Re-run the script by typing "fuse-mountsd.sh" as root. The script will attempt to repair and re-mount.
If that fails, run "chkdsk /f" in Windows. Do not reformat until it is the last resort!
TL;DR: (Flash this), put exFat/FAT32/NTFS/EXT4 sdcard in, reboot.To remount, type "fuse-mountsd.sh" in a console (or) run using RomToolbox Lite (in /system/xbin/)
Needs to be run every time card is ejected + reinserted -- including when UMS is used
To unmount, type "fuse-mountsd.sh umount" (or if 1 partition) use Storage Manager
Non-customized multi-partitions mounted in /storage/<their name>
Uses init.d to fix/mount at boot
Scans for/mounts all useable block devices (with safety checks)
User-specifiable dynamic mount points
~~Create a ".mounthere" file in the partition with the first line "/location/to/mount/at"

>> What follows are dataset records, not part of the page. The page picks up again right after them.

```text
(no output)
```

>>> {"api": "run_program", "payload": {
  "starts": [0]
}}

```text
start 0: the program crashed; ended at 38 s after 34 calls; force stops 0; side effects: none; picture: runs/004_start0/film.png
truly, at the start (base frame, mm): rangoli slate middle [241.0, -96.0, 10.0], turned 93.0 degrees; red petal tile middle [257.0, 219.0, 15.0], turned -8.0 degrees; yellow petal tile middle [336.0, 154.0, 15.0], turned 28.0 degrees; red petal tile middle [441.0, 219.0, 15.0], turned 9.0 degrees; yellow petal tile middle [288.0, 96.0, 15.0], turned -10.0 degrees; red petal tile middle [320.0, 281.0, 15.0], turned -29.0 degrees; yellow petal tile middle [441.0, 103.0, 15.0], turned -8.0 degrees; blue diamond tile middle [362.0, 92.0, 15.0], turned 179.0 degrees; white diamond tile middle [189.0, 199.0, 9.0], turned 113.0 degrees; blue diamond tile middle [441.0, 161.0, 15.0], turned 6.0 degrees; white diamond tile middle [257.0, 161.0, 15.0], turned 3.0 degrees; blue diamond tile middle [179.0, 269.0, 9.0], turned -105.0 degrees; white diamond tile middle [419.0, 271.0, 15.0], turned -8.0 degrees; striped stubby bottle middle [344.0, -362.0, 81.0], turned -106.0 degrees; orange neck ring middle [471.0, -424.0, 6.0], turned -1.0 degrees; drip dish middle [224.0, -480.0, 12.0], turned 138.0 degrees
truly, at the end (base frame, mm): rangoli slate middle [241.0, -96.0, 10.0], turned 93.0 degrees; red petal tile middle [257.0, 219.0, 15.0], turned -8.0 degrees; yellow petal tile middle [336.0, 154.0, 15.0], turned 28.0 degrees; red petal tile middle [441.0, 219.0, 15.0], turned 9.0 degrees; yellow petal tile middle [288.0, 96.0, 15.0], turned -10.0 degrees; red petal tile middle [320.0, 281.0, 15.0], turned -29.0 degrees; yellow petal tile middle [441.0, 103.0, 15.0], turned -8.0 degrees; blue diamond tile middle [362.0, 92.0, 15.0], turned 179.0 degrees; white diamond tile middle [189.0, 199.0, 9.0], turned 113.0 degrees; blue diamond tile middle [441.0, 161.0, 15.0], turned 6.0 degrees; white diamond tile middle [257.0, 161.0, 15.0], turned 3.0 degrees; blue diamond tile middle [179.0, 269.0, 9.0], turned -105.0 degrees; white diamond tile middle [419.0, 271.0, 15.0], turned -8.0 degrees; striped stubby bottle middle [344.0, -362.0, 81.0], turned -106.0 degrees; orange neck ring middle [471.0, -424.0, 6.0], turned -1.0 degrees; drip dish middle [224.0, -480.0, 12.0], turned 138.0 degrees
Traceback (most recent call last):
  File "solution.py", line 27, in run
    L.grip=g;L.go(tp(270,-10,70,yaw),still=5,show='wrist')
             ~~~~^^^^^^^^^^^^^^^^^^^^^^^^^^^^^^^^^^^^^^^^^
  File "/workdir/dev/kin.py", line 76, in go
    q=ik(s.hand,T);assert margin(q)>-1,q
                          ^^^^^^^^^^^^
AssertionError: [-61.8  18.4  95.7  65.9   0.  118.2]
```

~~Use the first line "skip" or "SKIP" to bypass that partition
Rescans for media when you re-mount
Repairs typical exFat damage caused by CM10.1 (with safety nets)
FAT32 support
NTFS-3g support (noatime set to reduce wear)
EXT4/3/2 support (*fuse built into JB/CM10.1) <- (MTP+EXT4 permissions need to be set to media_rw:media:rw 775!!))
Cleans up after itself: disables/enables ADB/root-security to what you set
BUGS:
All -- ntfsfix does not work. Binaries need to be recompiled. Not a major issue only dead weight.
exFAT may prevent deep-sleep. (NTFS on GS3 doesn't seem to have this issue.)
If you use EXT4/3/2, you need to run the following commands to allow the card to be accessed by the mobile-user:
Code:
find /storage/sdcard1/ -print0 | xargs -0 chown media_rw:media_rw
chmod -R 775 /storage/sdcard1/
(or)
find /storage/sdcard1/ -print0 | xargs -0 chown root:media_rw
Other phones -- Post a debug.txt if it works for you.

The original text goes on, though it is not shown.